GRANNIE KATE'S BISCUITS
It was a hot night, and the sun was setting later and later each day. Worrying about her grandmother, the small child couldn't sleep. She was staring at the ceiling, when her mother came in to tuck her in. Since she normally fell to sleep when her head hit the pillow, her mother asked if anything was wrong. “No,” Jamie replied. “Are you sure?“ her mother asked again. “Well,” the tot replied, knowing somehow she wasn't concerned about her grandmother's mortality as much as her own self-interest, “I was just wondering—who's going to make biscuits for us when Grannie Kate dies?"

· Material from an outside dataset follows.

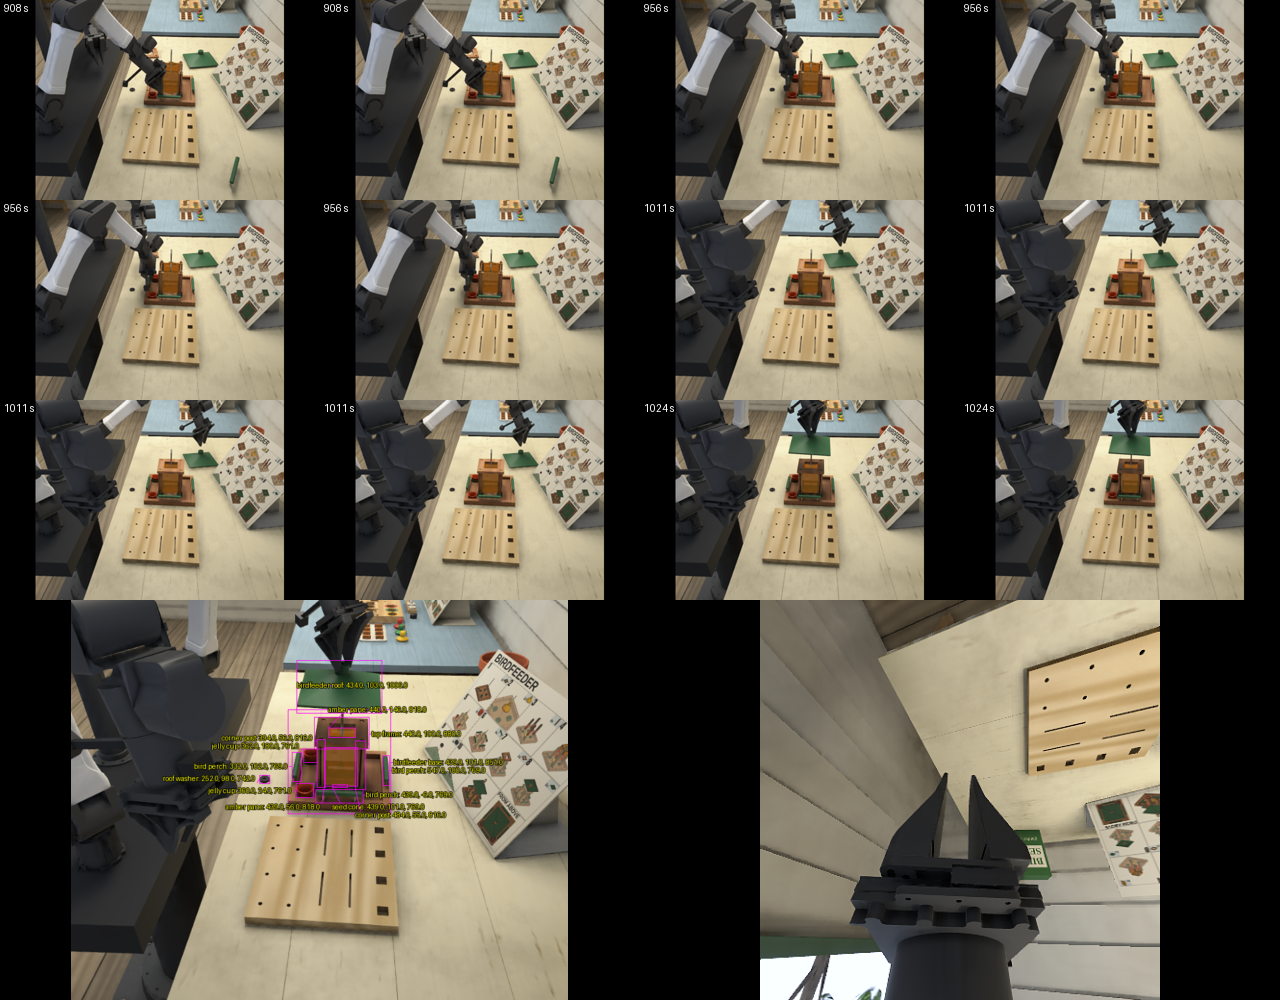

At a young age, the child had hit upon something most of us only learn late in life. There are certain foods that will linger in our memories and hearts long after the people who made them are gone. And it's important to learn from them how to make their treasures so they will live on.
    

Grannie Kate, still in robust good health, is the best biscuit maker I know. Her biscuits are tender, light, a bit smaller than the average, just large enough to hold sautéed pork tenderloin or a sausage without crumbling until the very end when the juices break it up. Whenever Kate Almand is around, everyone else is tempted to take a backseat and let her make the biscuits, Although I frequently tell people she was born with a biscuit bowl in her hands, she's only been making them since she was a small child herself. One of thirteen children, she was told by her dad one day, when her mom was gone, to make the biscuits. She tried, and made a mess. The next day he had her make them again, and told her how, and she's been making them ever since.
    

Biscuits are quite cheap to make—just flour, baking powder, salt, and shortening in most cases, with a bit of milk or buttermilk. But it's like learning to hit a golf or a tennis ball; the chances are you aren't going to be happy until you practice a bit, and study the basics.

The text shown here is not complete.